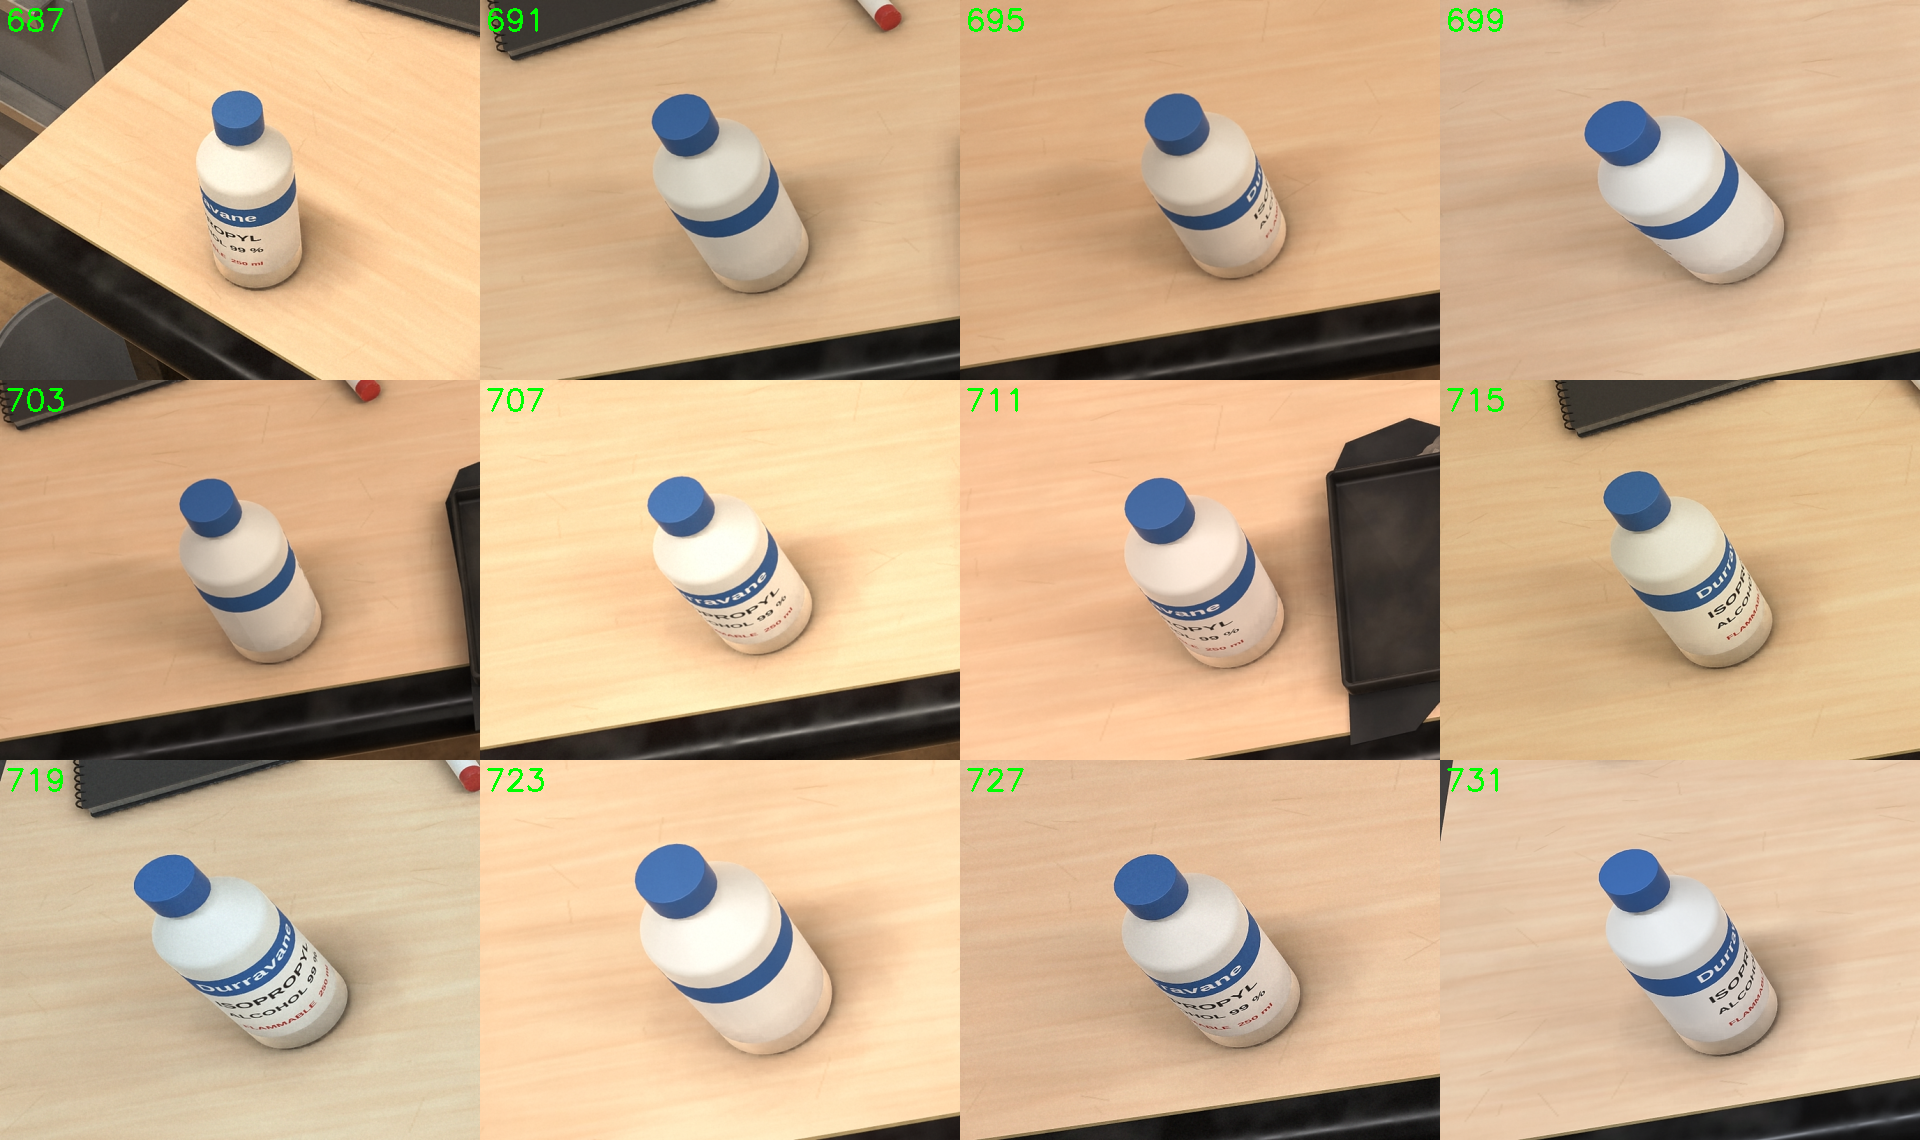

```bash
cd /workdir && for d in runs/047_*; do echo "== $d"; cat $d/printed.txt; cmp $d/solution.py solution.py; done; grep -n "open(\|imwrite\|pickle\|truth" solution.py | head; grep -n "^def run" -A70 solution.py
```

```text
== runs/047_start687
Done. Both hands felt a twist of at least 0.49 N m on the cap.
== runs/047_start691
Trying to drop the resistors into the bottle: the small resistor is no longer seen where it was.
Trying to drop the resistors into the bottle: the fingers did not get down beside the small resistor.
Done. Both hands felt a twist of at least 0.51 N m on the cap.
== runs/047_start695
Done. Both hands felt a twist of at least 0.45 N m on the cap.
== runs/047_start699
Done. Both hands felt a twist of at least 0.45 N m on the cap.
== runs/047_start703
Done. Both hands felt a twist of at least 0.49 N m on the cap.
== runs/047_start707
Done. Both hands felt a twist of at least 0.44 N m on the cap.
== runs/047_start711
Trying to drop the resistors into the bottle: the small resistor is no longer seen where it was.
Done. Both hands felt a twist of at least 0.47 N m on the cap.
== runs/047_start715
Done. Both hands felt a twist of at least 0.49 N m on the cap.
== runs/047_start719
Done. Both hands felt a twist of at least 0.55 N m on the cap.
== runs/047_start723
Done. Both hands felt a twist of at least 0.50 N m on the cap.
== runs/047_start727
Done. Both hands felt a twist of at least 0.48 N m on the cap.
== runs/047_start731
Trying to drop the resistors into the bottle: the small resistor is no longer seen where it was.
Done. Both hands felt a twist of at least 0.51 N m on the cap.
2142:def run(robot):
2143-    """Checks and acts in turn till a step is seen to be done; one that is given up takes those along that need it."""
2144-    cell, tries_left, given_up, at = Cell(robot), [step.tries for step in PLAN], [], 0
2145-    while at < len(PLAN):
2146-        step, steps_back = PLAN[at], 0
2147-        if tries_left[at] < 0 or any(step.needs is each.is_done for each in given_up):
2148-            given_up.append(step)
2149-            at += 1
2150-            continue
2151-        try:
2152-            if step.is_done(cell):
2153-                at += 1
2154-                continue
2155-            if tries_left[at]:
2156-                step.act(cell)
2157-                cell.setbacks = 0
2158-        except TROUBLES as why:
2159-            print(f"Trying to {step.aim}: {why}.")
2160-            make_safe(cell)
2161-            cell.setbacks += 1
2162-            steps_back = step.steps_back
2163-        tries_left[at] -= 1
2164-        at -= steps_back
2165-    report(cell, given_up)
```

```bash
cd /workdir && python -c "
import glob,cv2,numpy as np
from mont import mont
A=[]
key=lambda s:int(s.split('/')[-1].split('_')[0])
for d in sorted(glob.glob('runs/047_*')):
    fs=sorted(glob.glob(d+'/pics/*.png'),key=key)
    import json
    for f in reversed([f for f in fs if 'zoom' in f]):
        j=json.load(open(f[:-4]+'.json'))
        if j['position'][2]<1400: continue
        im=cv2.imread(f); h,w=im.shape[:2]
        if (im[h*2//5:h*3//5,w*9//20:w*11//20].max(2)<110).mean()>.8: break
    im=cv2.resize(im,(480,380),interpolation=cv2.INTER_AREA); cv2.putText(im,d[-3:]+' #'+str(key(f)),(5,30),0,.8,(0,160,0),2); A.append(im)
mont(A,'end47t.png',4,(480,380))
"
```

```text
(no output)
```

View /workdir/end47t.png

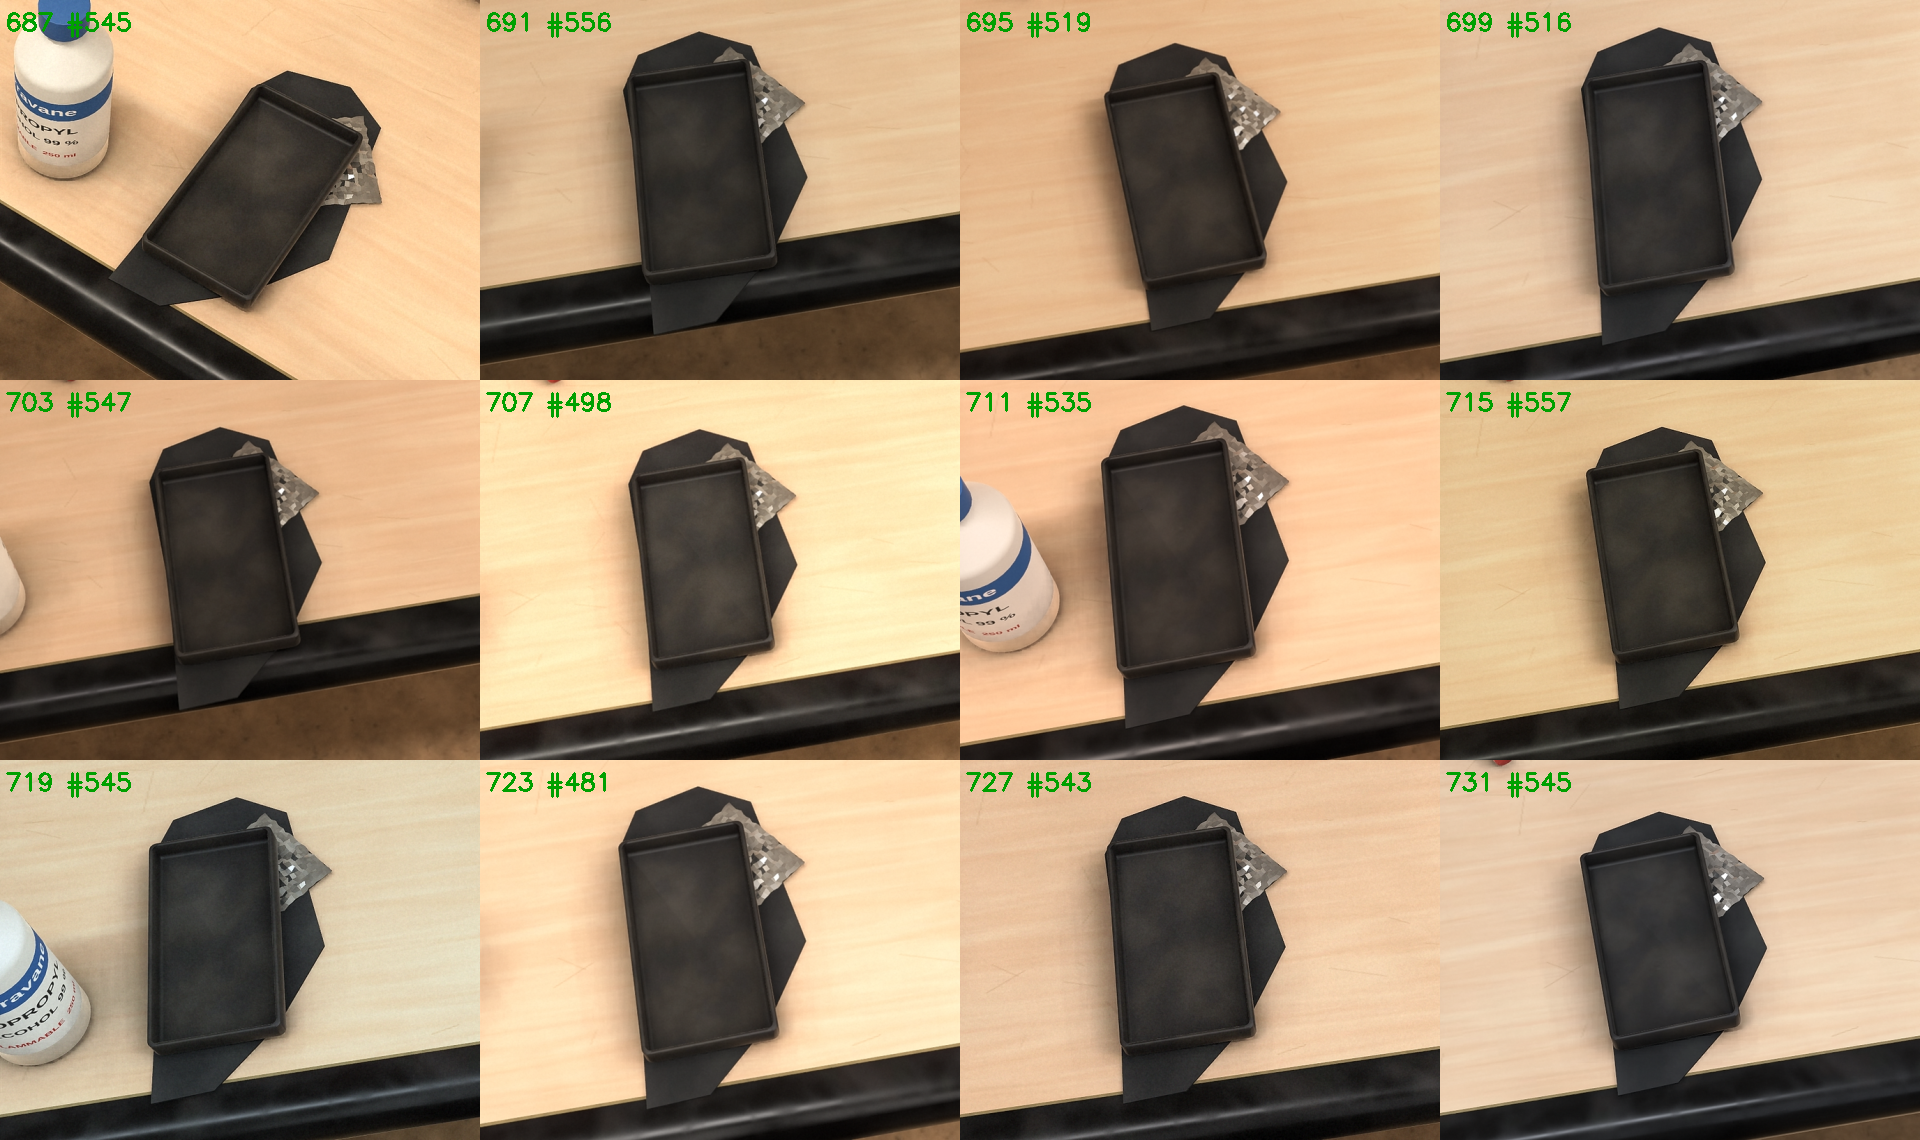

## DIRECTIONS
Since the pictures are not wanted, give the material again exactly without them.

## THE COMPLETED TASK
```bash
cd /workdir && for d in runs/047_*; do echo "== $d"; cat $d/printed.txt; cmp $d/solution.py solution.py; done; grep -n "open(\|imwrite\|pickle\|truth" solution.py | head; grep -n "^def run" -A70 solution.py
```

```text
== runs/047_start687
Done. Both hands felt a twist of at least 0.49 N m on the cap.
== runs/047_start691
Trying to drop the resistors into the bottle: the small resistor is no longer seen where it was.
Trying to drop the resistors into the bottle: the fingers did not get down beside the small resistor.
Done. Both hands felt a twist of at least 0.51 N m on the cap.
== runs/047_start695
Done. Both hands felt a twist of at least 0.45 N m on the cap.
== runs/047_start699
Done. Both hands felt a twist of at least 0.45 N m on the cap.
== runs/047_start703
Done. Both hands felt a twist of at least 0.49 N m on the cap.
== runs/047_start707
Done. Both hands felt a twist of at least 0.44 N m on the cap.
== runs/047_start711
Trying to drop the resistors into the bottle: the small resistor is no longer seen where it was.
Done. Both hands felt a twist of at least 0.47 N m on the cap.
== runs/047_start715
Done. Both hands felt a twist of at least 0.49 N m on the cap.
== runs/047_start719
Done. Both hands felt a twist of at least 0.55 N m on the cap.
== runs/047_start723
Done. Both hands felt a twist of at least 0.50 N m on the cap.
== runs/047_start727
Done. Both hands felt a twist of at least 0.48 N m on the cap.
== runs/047_start731
Trying to drop the resistors into the bottle: the small resistor is no longer seen where it was.
Done. Both hands felt a twist of at least 0.51 N m on the cap.
2142:def run(robot):
2143-    """Checks and acts in turn till a step is seen to be done; one that is given up takes those along that need it."""
2144-    cell, tries_left, given_up, at = Cell(robot), [step.tries for step in PLAN], [], 0
2145-    while at < len(PLAN):
2146-        step, steps_back = PLAN[at], 0
2147-        if tries_left[at] < 0 or any(step.needs is each.is_done for each in given_up):
2148-            given_up.append(step)
2149-            at += 1
2150-            continue
2151-        try:
2152-            if step.is_done(cell):
2153-                at += 1
2154-                continue
2155-            if tries_left[at]:
2156-                step.act(cell)
2157-                cell.setbacks = 0
2158-        except TROUBLES as why:
2159-            print(f"Trying to {step.aim}: {why}.")
2160-            make_safe(cell)
2161-            cell.setbacks += 1
2162-            steps_back = step.steps_back
2163-        tries_left[at] -= 1
2164-        at -= steps_back
2165-    report(cell, given_up)
```

```bash
cd /workdir && python -c "
import glob,cv2,numpy as np
from mont import mont
A=[]
key=lambda s:int(s.split('/')[-1].split('_')[0])
for d in sorted(glob.glob('runs/047_*')):
    fs=sorted(glob.glob(d+'/pics/*.png'),key=key)
    import json
    for f in reversed([f for f in fs if 'zoom' in f]):
        j=json.load(open(f[:-4]+'.json'))
        if j['position'][2]<1400: continue
        im=cv2.imread(f); h,w=im.shape[:2]
        if (im[h*2//5:h*3//5,w*9//20:w*11//20].max(2)<110).mean()>.8: break
    im=cv2.resize(im,(480,380),interpolation=cv2.INTER_AREA); cv2.putText(im,d[-3:]+' #'+str(key(f)),(5,30),0,.8,(0,160,0),2); A.append(im)
mont(A,'end47t.png',4,(480,380))
"
```

```text
(no output)
```

View /workdir/end47t.png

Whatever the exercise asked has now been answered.